In another example, the controller 34 may apply the control setpoints to the individual wind turbines in a dynamic way, such that the control setpoints vary over time. One example of this can be explained by considering a single wind turbine in the cluster 20. The controller 34 may be configured to generate a control setpoint in respect of a particular wind turbine in the cluster which varies in an undulating manner, for example in the general form of a sinusoidal signal. An example of this is shown in Figure 3, where the yaw angle setpoint in respect of wind turbine ‘n’ is varied in discrete steps between -5 degrees and +5 degrees. It will be appreciated that the effect of this is that the wind turbine that receives this setpoint signal will oscillate periodically about its prevailing yaw angle heading that is set by its internal control system. It should be noted that although the illustrated is a sinusoidally oscillating signal, other forms of periodically oscillating signal will be acceptable. The same control setpoint signal may also be transmitted to other wind turbines in the cluster and in this way the wind turbines are controlled in a coordinated way to improve wake mixing. The control setpoints sent to different wind turbines in the cluster may be substantially identical, but it is envisaged that improved wake recovery will be achieved if the control setpoint signals sent to different wind turbines are different to one another so as to modulate the action of the wind turbines in the cluster. One way in which this may be achieved is shown in Figure 3, in which wind turbine ‘n’ and wind turbine ‘n+T both receive similar sinusoidal yaw angle setpoint modulation signals, but which have a phase difference between the signals. Here, the illustrated phase difference Q is between about 50 and 60 degrees.

The control setpoint signals may be suitably adjusted from wind turbine to wind turbine so that the phase difference increases. For example, there may be a 10 degree phase difference between the setpoint signals when considered between successive wind turbines in the cluster.

In the above discussion, the control setpoints are generated and applied to the wind turbines in an open loop process. However, it should be appreciated that the control system 30 may also be configured to generate the control setpoints as part of a closed loop control algorithm, by which means the characteristics of the control setpoints may be varied based on the error between the measured wake effect and the desired wake effect.

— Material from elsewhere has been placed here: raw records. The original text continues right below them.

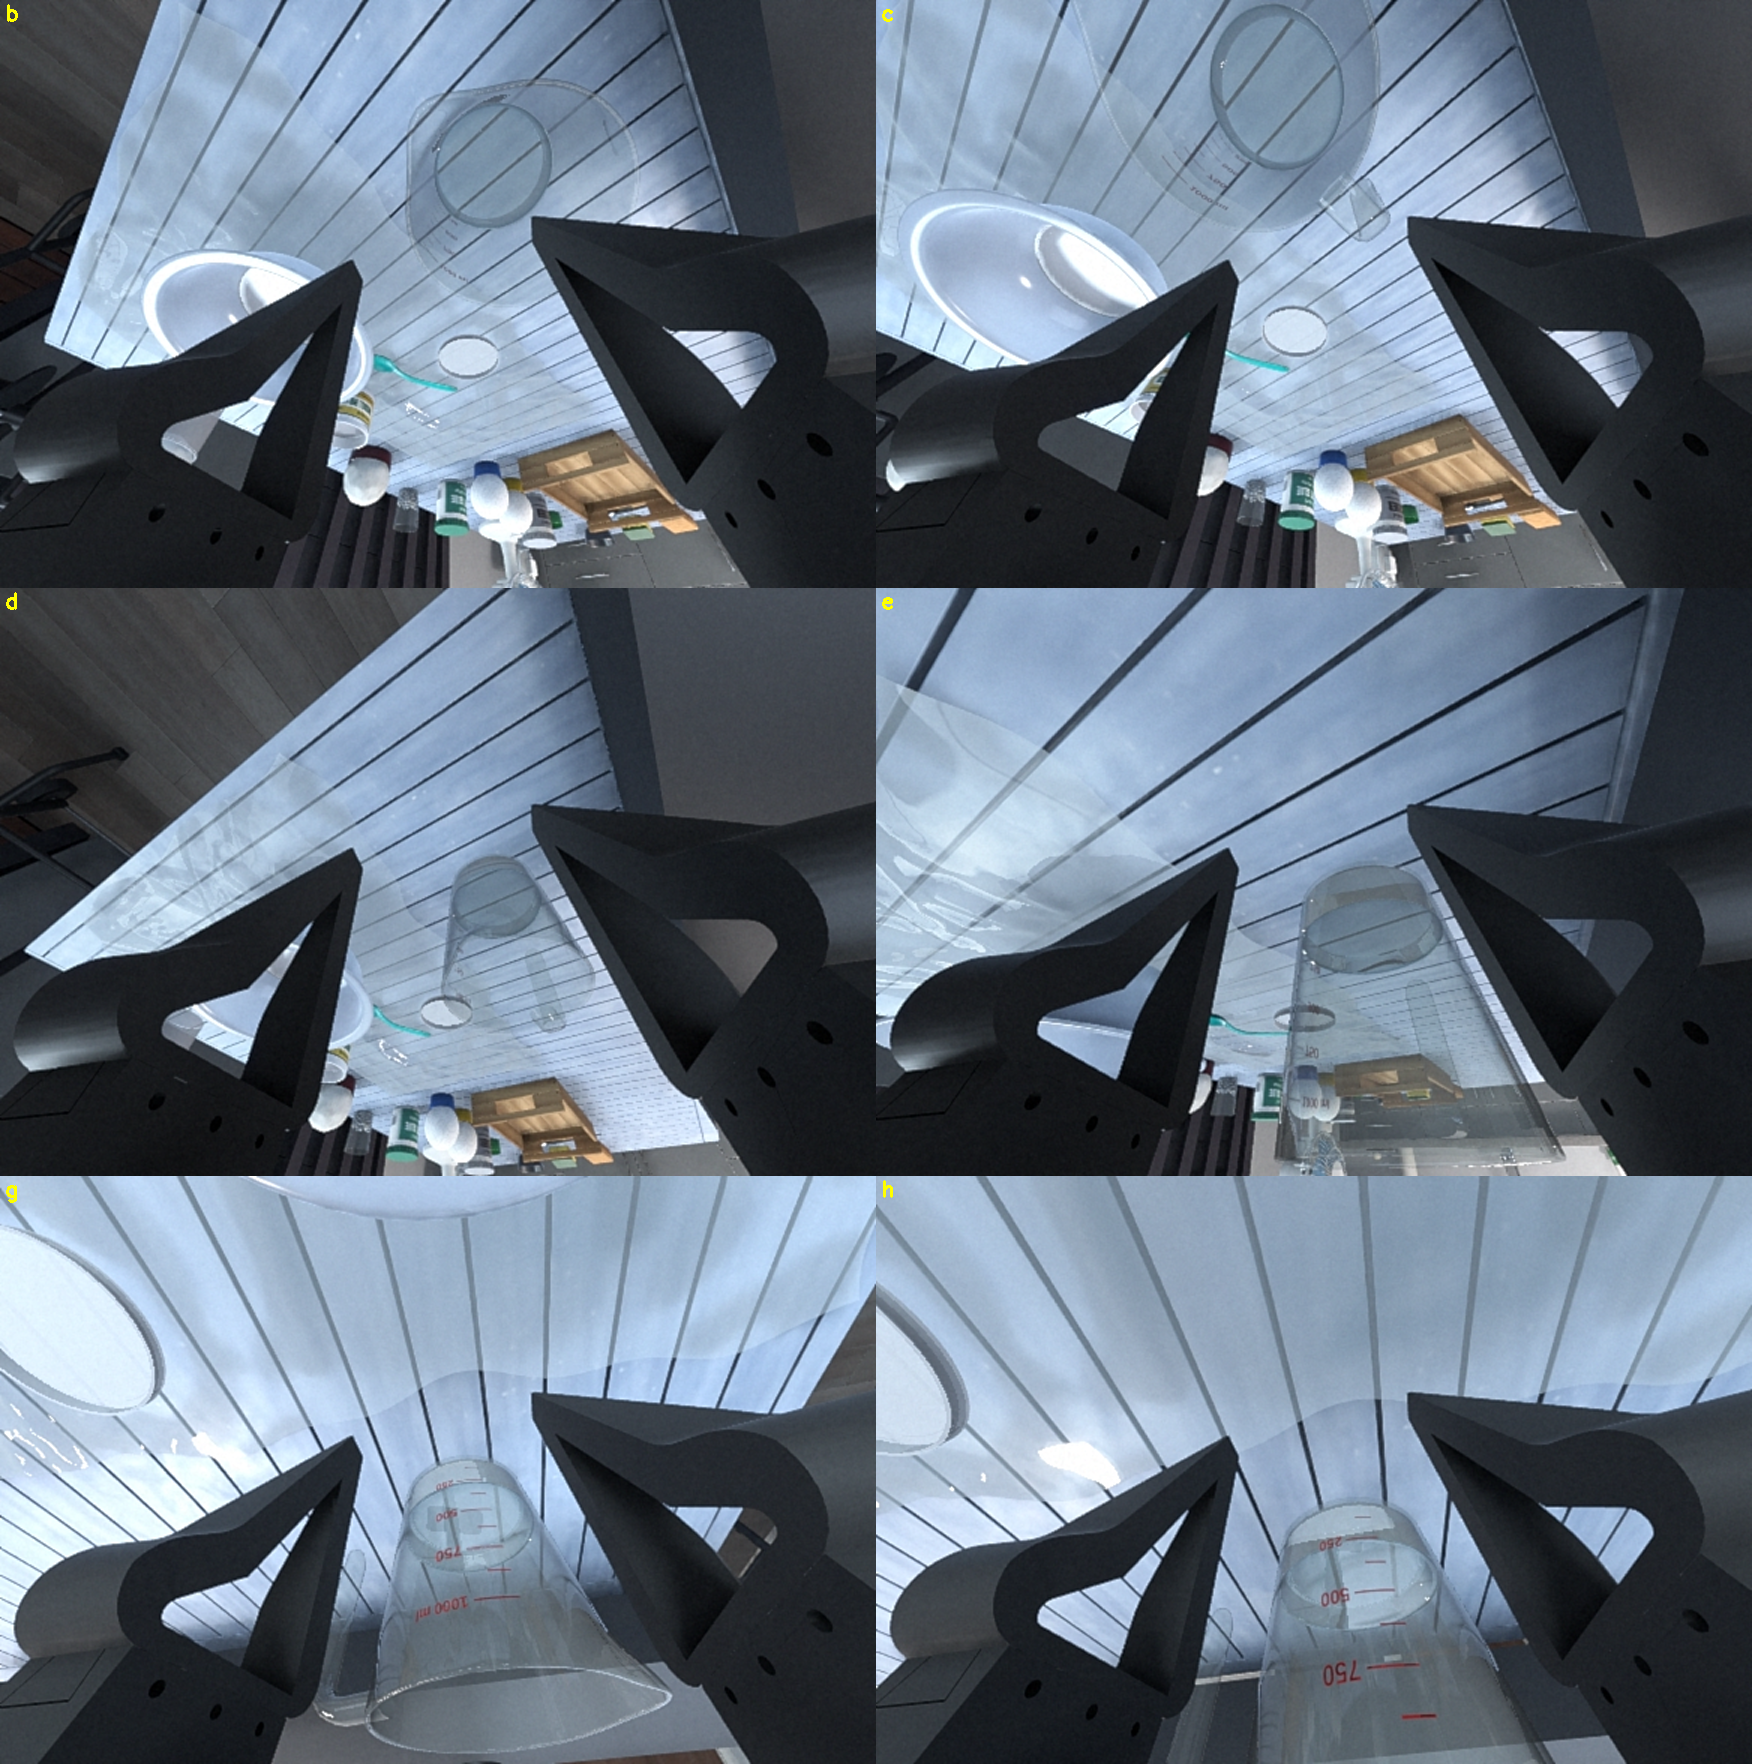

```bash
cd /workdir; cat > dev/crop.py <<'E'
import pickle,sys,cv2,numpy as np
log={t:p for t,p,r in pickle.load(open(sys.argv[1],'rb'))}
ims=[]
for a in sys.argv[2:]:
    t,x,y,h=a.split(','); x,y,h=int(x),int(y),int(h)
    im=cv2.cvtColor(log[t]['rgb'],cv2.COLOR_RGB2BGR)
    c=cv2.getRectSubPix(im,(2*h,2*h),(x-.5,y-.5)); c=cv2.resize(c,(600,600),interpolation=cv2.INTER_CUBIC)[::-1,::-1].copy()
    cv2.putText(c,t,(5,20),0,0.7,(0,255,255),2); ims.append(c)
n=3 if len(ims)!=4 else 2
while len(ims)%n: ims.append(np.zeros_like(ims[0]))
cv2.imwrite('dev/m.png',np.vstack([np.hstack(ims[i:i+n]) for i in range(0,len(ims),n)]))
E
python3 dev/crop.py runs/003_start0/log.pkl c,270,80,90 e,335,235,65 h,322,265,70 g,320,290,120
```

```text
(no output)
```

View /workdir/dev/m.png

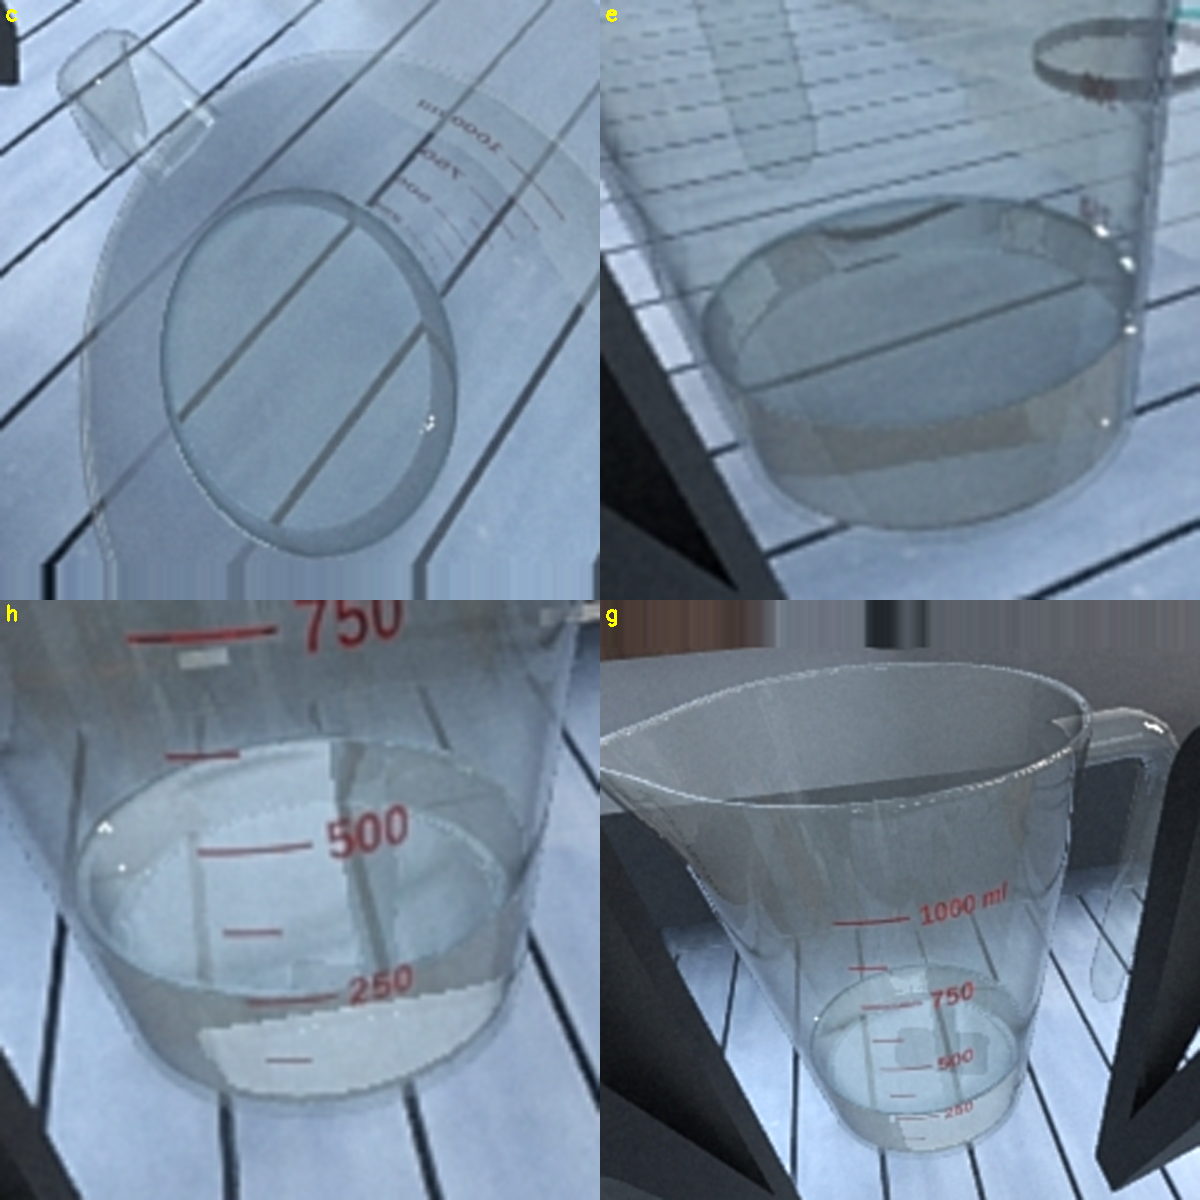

In the above discussion, the control system 30 is shown as being embodied by a series of separate functional modules, namely the wake determination module 32, the controller 34 and the dispatcher 36. However, this representation is for convenience of illustration and so it should be appreciated that the functionality represented by the modules and functional blocks in this discussion may be implemented separately or in combination as appropriate, and in hardware or software. As such, the functionality may be implemented in discrete and separated processing environments, or that functionality may be incorporated into a single processing environment. It should be noted that the functionality of the control system 30 could be implemented in any suitable computing environment. One such environment would be the processing capabilities provided by a wind power plant controller of ‘PPC’. Such a power plant controller is a standard central control authority within a wind power plant and could be readily adapted to facilitate the processing requirements of the method described above. A schematic view of such a power plant controller 40 is shown in Figure 4, and includes a processor 42, an input/output system 44, a volatile memory module 46 and a non volatile memory module 48. As an alternative, it is envisaged that one of the wind turbines in the first wind turbine cluster 20 could provide a suitable computing environment for carrying out the method according to the invention by virtue of an on-board wind turbine controller, which could be configured appropriately to communicate to the other wind turbines in its cluster for the transmission of the control setpoints.

It will be appreciated that various changes and modifications can be made to the present invention without departing from the scope of the present application.